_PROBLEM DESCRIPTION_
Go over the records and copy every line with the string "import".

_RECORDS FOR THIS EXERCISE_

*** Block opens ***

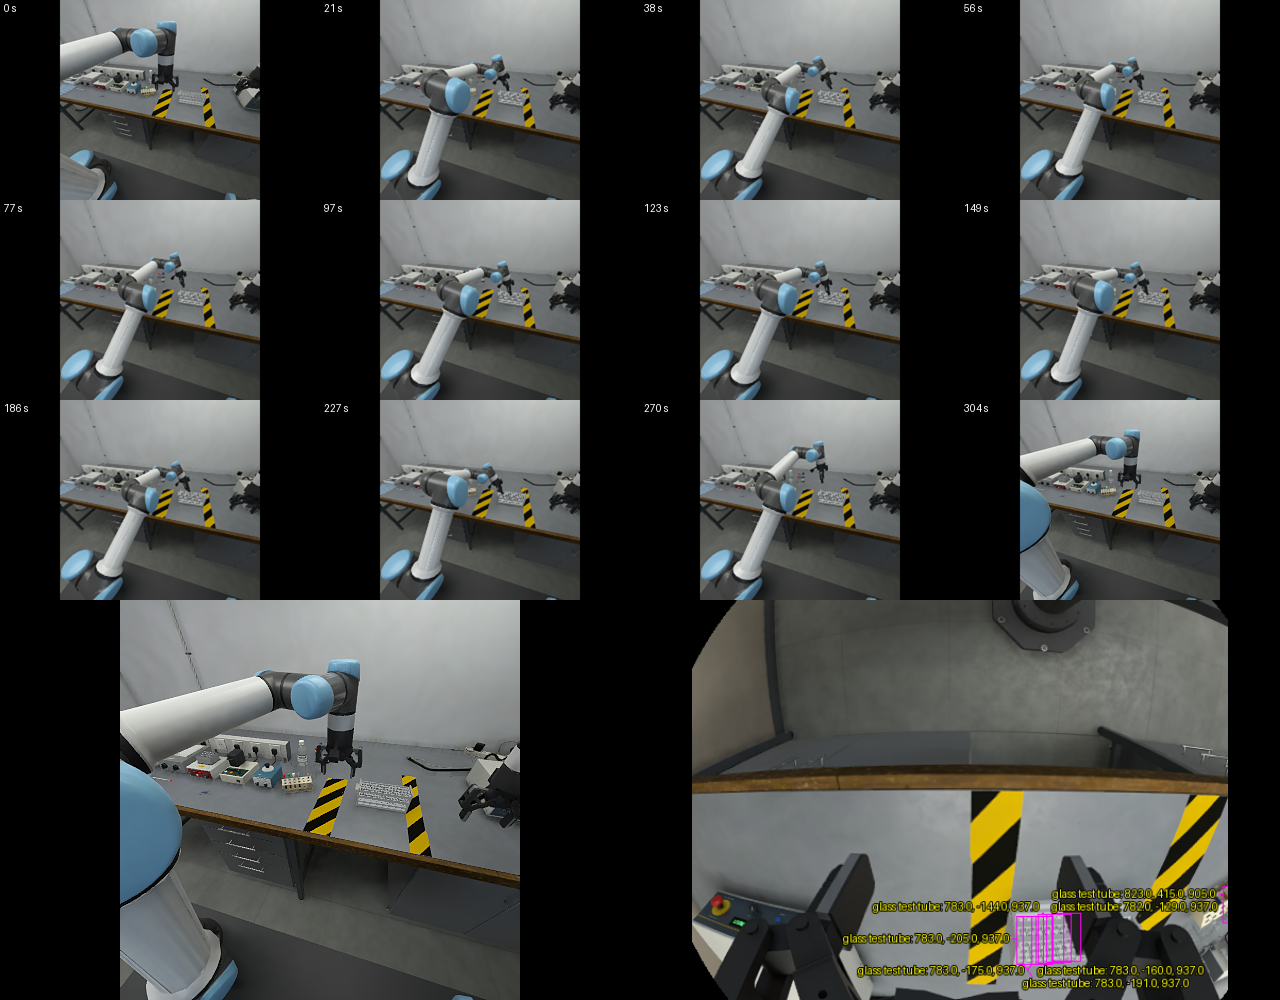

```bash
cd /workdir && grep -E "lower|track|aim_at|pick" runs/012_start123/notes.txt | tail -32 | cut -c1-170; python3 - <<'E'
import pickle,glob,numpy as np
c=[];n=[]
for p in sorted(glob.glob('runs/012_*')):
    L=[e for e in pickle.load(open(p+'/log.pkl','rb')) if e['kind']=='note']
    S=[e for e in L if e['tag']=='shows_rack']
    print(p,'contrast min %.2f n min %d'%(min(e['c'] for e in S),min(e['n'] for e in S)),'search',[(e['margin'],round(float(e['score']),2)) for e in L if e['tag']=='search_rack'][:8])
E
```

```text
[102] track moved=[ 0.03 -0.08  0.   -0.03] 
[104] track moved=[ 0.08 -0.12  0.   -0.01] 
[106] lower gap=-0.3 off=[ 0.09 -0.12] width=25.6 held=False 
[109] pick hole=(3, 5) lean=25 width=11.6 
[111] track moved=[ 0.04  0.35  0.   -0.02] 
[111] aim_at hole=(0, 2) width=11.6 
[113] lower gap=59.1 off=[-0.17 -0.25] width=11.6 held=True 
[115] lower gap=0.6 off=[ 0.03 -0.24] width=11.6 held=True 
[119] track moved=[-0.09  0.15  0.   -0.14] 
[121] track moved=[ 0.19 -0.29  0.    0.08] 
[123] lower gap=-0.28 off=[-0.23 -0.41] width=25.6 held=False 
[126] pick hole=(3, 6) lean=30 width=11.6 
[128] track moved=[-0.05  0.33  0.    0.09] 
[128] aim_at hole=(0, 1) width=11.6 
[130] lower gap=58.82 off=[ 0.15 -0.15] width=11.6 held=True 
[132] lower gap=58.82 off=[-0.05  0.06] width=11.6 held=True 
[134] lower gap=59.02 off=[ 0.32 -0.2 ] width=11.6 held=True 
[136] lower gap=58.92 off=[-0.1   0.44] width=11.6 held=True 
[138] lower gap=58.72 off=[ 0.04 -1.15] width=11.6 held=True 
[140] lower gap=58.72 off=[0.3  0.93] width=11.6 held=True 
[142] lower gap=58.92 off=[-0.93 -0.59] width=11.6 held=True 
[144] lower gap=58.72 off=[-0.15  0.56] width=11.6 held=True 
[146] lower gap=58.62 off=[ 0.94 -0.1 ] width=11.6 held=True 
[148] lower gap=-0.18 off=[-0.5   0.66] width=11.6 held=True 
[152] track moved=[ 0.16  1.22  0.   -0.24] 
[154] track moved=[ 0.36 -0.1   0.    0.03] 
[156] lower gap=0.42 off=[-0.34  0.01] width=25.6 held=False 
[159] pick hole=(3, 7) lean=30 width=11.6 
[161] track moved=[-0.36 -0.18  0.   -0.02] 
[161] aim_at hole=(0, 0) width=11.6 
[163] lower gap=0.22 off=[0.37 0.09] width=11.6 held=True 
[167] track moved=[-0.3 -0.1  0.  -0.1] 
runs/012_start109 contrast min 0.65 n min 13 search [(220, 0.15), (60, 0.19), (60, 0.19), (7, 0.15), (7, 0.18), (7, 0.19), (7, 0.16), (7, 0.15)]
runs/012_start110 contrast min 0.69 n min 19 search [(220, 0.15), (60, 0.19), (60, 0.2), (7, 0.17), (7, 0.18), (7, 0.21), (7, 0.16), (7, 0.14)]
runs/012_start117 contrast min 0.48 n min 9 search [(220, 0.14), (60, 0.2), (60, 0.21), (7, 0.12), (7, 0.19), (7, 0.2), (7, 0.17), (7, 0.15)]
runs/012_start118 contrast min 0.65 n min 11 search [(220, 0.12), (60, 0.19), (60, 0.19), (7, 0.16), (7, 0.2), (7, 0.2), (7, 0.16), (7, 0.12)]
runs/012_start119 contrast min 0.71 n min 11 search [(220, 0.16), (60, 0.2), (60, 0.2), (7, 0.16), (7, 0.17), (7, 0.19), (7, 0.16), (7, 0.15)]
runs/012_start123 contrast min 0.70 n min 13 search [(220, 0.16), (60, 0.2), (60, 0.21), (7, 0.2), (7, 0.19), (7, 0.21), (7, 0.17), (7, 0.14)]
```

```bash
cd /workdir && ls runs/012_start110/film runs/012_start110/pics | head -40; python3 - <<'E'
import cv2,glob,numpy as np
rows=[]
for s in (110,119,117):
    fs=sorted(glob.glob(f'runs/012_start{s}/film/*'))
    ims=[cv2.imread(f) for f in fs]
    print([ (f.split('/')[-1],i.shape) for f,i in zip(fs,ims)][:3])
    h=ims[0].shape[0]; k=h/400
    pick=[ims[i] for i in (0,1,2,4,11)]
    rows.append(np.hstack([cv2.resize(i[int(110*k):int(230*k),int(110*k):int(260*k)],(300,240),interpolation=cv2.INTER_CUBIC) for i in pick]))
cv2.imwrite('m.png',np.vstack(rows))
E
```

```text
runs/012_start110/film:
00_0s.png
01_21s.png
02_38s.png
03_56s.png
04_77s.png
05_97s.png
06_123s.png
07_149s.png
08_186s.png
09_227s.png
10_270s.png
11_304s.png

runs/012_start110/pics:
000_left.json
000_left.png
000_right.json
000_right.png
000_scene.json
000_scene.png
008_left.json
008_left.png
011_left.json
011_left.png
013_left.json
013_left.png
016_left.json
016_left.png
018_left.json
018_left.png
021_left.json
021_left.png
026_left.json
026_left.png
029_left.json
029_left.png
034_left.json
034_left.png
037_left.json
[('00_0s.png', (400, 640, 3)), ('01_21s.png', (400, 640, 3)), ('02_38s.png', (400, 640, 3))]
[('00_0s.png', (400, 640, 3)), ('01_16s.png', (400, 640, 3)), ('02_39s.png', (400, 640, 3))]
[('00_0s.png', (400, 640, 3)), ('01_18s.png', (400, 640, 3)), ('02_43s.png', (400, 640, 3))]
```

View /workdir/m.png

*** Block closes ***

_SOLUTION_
import pickle,glob,numpy as np
import cv2,glob,numpy as np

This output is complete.